Orang-orang masih mengingat akan kebakaran yang terjadi hampir sepuluh tahun silam. Bahkan, orang-orang masih memperbincangkannya hingga hari ini. Kebakaran yang entah oleh sebab apa, terjadi begitu saja hingga meluluhlantakkan bangunan semipermanen berlantai dua tersebut.
Bukan kebakaran biasa. Tuhan turut andil dalam kebakaran misterius itu. Itu asumsi mereka. Atas dasar apa, aku sama sekali tidak tahu.
Lidah api menjilat-jilat. Asap hitam membubung tinggi ke atas awan kelabu malam hari. Banyak orang di sana. Namun, tidak ada seorang pun yang tampak berusaha memadamkan api yang bergejolak berwarna merah. Panas.
Ada jeritan dan teriakan di dalam sana. Orang-orang hanya tertawa, bahkan sebagian bertepuk tangan seolah di balik bangunan yang terbakar itu ada pentas drama komedi yang pantas di-aplause dengan begitu gembira.
Jeritan menggema di antara lelatu yang beterbangan ke beberapa penjuru. Tak ada bangunan lain yang berdiri selain bangunan yang terbakar tersebut. Jeritan perempuan, laki-laki setengah baya, dan jeritan kesakitan anak laki-laki.
"Apa kalian tega membiarkannya?" Seorang perempuan muda berkerudung tampak panik luar biasa berusaha mendekati bangunan yang terbakar. Seorang laki-laki tinggi besar mengadangnya.
"Siapa yang lebih tega? Kami atau para pemuja iblis itu?" Laki-laki itu menarik tangan gadis tersebut lantas mendorongnya hingga terjerambab, jatuh.

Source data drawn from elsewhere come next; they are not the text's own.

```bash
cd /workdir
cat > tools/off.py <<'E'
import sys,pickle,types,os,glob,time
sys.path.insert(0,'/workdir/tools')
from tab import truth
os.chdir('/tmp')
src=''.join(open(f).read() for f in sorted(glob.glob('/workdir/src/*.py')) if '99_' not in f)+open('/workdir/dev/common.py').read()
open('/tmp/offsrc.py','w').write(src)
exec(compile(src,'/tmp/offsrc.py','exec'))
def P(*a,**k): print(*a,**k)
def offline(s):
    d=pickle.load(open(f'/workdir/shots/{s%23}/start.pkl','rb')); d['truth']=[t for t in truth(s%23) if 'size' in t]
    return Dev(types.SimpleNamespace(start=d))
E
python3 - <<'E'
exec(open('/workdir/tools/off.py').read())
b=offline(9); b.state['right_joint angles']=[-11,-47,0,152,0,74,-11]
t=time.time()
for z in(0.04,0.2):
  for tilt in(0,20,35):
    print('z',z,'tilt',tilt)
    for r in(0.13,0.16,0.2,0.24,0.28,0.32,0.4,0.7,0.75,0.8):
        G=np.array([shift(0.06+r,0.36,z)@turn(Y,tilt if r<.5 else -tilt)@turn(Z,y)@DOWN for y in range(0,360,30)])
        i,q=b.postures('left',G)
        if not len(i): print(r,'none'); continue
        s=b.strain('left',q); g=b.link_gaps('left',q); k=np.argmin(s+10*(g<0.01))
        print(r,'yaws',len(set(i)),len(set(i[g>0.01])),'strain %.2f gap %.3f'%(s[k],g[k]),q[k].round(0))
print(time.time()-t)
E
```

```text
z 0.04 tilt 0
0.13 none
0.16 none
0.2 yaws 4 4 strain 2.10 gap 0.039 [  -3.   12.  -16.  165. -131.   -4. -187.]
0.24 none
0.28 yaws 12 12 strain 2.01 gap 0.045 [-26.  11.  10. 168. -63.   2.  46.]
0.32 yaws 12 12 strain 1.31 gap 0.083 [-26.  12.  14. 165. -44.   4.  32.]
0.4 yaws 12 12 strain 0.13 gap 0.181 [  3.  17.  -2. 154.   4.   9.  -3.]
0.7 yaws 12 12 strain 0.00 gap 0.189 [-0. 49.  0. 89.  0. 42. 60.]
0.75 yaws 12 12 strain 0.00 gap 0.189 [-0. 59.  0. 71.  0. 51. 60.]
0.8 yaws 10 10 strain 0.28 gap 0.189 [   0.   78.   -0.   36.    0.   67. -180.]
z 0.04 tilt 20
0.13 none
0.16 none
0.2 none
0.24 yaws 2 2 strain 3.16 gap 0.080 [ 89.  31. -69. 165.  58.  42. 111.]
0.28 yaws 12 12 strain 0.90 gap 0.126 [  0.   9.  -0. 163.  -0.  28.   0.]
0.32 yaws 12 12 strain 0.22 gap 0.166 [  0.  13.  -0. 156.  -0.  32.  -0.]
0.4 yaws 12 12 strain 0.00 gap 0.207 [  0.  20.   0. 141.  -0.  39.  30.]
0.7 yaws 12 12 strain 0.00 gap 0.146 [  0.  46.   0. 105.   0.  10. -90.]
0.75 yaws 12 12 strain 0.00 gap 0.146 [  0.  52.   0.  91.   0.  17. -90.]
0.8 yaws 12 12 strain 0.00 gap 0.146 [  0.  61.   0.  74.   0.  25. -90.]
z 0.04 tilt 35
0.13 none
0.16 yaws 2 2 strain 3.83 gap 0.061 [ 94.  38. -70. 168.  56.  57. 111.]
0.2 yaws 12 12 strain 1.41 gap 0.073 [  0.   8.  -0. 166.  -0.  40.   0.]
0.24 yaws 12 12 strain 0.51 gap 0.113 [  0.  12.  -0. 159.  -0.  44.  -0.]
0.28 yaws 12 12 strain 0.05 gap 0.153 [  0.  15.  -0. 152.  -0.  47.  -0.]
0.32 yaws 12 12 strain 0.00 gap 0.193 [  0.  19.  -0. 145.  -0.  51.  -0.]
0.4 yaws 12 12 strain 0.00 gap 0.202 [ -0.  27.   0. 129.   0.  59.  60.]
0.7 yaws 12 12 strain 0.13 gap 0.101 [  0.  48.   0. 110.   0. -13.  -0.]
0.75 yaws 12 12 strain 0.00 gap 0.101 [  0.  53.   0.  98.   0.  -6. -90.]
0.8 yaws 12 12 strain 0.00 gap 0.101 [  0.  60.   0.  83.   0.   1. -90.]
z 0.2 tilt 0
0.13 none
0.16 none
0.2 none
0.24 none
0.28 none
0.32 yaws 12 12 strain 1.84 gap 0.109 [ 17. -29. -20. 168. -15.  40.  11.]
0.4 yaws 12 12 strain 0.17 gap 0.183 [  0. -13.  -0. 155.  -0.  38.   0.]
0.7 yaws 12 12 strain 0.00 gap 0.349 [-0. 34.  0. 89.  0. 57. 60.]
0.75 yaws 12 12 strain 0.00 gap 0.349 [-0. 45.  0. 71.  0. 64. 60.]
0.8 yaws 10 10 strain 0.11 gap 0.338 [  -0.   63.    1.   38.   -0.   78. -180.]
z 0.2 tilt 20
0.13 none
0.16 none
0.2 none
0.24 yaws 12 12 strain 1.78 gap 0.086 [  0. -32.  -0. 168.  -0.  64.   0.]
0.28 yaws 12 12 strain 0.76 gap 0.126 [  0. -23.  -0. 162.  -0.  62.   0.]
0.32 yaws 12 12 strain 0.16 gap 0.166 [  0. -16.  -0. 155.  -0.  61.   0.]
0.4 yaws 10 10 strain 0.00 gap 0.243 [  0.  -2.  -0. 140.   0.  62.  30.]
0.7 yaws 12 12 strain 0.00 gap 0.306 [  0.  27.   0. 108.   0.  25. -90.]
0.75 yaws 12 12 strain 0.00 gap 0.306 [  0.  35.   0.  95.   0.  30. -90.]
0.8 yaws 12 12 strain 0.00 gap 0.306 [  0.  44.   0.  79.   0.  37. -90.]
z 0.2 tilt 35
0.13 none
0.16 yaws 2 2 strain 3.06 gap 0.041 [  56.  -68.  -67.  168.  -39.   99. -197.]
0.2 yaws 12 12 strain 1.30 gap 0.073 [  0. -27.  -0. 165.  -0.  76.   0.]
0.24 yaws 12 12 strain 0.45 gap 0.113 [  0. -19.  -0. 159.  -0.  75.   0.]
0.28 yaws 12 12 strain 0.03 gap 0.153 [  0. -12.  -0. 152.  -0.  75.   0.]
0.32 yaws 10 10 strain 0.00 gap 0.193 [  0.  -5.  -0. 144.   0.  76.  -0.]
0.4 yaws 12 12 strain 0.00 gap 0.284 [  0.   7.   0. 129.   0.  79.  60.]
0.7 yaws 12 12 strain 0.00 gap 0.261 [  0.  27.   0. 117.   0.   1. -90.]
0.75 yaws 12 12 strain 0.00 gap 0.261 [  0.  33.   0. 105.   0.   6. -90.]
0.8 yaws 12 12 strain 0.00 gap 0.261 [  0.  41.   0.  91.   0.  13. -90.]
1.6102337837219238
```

"Biarkan mereka mampus! Itulah karmanya," lanjut laki-laki itu dengan mata mendelik.
Bangunan itu terus membara. Jeritan itu mulai menghilang berganti dengan gemuruh bangunan yang tampaknya akan segera roboh, lantak ke tanah.
Mereka betepuk tangan dan bersorak-sorai.
"Akhirnya...."
"Kau dengar sesuatu?" Jari Naomi yang sedang berada di atas tombol keyword-nya, mengetik, tiba-tiba berhenti. Ia merasa ada sesuatu yang salah dengan pendengarannya. Beberapa saat ia menelengkan telinganya untuk memastikan bahwa suara itu benar adanya.
Albert yang duduk di sebelahnya ikut menelengkan telinga. "Dengar apa?"
"Sssttt!" Naomi menempelkan jari telunjuknya di atas bibir. "Jeritan. Bukan, bukan. Teriakan. Tapi, lebih mirip rintihan."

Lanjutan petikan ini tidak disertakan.